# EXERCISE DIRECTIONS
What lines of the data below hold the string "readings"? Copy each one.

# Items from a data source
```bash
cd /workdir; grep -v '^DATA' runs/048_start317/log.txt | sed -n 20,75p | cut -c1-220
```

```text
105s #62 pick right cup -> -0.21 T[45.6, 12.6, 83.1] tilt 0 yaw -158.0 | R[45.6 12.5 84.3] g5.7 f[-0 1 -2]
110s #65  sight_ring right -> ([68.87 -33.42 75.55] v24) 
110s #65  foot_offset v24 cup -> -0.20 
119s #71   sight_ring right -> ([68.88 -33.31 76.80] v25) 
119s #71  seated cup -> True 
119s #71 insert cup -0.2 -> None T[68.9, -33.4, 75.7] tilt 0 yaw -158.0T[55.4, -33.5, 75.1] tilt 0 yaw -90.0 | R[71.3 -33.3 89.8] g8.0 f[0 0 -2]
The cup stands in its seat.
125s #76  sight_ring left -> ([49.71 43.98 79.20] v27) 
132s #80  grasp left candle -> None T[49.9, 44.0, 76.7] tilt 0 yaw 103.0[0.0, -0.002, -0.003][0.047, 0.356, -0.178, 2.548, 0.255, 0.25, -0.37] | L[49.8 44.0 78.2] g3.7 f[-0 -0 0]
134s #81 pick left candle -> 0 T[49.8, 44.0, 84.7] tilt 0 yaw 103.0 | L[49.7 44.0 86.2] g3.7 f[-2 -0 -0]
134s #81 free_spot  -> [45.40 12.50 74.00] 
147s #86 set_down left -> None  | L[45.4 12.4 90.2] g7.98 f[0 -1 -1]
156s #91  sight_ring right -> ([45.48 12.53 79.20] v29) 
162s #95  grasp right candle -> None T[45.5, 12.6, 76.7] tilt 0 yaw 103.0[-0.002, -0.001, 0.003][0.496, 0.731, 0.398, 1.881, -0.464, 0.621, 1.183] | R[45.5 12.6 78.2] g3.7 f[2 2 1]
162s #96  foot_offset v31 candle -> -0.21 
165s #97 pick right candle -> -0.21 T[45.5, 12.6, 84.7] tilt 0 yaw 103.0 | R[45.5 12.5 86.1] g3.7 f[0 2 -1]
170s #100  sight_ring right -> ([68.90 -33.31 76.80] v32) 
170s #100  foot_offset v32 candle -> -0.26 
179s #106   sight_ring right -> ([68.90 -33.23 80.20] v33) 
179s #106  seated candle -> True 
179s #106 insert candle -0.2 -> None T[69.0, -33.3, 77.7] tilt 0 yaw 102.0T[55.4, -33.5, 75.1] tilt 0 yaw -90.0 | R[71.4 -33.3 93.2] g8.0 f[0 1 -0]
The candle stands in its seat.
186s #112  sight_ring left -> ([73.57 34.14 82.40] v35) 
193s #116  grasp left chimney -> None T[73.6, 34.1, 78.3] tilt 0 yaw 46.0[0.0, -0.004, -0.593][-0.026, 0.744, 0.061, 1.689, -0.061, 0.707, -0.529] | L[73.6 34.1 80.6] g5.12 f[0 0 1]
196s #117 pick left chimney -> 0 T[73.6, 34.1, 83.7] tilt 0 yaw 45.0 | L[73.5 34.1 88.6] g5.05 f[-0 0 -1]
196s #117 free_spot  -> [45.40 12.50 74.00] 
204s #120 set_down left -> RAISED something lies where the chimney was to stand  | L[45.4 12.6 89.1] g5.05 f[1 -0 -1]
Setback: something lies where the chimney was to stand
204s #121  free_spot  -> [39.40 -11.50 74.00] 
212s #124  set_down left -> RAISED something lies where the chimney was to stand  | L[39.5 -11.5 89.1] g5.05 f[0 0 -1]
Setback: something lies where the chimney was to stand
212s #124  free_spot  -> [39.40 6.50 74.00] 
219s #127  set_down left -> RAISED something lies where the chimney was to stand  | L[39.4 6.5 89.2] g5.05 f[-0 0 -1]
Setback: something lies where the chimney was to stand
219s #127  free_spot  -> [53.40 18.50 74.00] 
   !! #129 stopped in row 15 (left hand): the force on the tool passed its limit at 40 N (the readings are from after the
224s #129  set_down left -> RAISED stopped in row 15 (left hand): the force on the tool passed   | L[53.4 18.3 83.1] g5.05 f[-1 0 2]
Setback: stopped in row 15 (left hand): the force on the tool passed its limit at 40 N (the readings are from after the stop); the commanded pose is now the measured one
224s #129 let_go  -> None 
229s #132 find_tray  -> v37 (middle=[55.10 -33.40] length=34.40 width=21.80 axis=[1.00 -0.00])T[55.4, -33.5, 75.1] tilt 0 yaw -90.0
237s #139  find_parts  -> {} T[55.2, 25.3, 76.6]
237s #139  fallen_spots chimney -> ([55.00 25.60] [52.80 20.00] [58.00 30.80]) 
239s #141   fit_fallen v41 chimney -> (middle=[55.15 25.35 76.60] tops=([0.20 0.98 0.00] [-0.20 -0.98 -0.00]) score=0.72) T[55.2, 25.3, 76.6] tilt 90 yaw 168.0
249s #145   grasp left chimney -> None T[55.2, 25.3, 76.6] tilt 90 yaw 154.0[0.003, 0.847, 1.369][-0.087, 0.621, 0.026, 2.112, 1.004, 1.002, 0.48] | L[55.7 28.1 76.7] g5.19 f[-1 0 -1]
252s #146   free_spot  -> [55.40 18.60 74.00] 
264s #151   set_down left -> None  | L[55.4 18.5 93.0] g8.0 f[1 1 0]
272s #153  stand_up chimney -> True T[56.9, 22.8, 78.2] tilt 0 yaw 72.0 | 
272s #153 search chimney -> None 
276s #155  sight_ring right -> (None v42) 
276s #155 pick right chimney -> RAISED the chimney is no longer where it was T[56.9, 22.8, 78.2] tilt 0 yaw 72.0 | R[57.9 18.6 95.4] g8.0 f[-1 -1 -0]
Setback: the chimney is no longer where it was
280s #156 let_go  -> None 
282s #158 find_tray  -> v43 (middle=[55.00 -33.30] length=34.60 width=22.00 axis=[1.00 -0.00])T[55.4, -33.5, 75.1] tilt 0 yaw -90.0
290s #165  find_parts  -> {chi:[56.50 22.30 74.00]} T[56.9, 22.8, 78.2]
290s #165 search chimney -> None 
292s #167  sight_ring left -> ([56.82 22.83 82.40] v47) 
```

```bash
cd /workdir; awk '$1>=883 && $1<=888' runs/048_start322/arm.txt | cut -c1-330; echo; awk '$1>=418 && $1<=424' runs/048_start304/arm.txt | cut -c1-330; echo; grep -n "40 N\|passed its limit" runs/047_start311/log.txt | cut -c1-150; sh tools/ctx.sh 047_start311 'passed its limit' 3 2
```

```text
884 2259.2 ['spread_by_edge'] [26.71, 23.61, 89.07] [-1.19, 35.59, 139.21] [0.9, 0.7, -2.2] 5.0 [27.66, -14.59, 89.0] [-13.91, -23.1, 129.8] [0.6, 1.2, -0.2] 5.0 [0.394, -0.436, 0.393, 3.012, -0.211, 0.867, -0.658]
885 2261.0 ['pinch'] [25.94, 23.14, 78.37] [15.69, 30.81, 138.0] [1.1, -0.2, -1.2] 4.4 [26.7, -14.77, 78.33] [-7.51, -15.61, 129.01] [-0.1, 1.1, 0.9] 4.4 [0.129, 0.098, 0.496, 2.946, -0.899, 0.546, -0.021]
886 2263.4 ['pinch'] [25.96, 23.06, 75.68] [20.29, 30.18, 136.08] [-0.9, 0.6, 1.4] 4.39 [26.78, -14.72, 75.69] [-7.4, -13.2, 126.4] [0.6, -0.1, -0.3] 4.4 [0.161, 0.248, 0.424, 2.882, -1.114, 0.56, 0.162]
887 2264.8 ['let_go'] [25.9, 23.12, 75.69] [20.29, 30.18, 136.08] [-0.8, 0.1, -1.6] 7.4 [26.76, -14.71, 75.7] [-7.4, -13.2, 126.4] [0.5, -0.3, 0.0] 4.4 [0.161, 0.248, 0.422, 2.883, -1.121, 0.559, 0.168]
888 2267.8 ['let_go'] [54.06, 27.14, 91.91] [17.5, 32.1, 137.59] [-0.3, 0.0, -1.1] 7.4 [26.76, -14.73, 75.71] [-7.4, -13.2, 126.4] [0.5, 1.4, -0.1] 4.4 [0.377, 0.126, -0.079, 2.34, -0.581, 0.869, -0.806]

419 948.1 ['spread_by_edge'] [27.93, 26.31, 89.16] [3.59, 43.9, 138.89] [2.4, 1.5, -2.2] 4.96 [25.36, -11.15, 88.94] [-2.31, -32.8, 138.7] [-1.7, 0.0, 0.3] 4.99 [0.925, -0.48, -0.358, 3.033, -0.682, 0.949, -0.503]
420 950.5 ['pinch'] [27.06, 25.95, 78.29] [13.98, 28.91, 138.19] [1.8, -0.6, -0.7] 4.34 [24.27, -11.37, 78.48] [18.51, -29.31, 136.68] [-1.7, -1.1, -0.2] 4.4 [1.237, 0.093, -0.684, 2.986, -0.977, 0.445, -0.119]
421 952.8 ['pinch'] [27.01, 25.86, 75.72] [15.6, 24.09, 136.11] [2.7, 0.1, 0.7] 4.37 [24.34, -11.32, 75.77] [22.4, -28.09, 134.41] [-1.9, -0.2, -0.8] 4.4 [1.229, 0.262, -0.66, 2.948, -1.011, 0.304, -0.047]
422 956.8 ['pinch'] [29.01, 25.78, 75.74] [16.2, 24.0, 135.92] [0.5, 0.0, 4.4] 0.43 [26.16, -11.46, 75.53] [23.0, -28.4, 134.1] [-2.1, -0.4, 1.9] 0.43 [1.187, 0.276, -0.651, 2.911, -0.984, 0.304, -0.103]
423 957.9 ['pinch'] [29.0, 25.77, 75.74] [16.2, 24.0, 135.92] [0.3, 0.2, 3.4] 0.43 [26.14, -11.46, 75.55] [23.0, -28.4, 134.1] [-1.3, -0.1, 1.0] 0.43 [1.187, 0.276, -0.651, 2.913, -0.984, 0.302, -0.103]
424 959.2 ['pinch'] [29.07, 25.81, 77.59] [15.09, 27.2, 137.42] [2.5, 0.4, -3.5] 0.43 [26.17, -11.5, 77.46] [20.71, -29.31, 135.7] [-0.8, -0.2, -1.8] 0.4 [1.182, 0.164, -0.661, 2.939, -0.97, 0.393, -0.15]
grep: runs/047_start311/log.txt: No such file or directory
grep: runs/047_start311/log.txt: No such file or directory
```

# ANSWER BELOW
   !! #129 stopped in row 15 (left hand): the force on the tool passed its limit at 40 N (the readings are from after the
Setback: stopped in row 15 (left hand): the force on the tool passed its limit at 40 N (the readings are from after the stop); the commanded pose is now the measured one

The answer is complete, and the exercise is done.